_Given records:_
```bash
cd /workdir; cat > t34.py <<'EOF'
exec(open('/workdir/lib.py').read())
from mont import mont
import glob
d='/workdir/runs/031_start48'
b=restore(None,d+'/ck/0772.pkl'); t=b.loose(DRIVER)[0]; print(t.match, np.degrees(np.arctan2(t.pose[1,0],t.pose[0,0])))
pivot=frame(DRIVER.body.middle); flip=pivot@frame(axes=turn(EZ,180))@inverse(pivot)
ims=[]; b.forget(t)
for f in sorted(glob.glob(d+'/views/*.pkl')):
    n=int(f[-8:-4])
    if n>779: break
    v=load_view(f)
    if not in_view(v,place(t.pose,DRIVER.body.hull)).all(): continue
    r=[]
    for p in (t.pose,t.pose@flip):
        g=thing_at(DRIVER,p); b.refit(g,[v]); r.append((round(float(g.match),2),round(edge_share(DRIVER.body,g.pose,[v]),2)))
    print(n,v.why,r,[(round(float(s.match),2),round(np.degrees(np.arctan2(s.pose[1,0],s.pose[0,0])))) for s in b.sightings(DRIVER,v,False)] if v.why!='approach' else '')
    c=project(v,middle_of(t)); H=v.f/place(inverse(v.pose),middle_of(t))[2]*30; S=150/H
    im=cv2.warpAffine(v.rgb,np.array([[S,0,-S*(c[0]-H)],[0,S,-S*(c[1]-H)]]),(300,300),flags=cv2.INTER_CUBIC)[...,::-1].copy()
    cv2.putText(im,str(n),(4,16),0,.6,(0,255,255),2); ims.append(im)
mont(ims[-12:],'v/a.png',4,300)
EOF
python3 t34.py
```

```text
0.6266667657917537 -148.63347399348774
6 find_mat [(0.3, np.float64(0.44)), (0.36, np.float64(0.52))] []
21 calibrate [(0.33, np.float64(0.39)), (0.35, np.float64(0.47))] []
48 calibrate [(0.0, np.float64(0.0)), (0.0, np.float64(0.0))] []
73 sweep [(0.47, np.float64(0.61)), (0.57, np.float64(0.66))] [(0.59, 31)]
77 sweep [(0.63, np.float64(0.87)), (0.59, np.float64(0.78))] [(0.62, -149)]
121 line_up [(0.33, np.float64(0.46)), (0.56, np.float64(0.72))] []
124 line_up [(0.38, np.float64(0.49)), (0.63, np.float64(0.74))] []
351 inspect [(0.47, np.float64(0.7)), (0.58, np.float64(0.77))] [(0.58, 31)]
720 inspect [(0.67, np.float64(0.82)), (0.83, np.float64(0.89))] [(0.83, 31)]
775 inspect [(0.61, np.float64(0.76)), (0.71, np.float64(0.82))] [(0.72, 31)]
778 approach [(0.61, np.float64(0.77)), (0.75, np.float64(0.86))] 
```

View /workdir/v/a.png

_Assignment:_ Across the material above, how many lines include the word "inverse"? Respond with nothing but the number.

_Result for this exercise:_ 2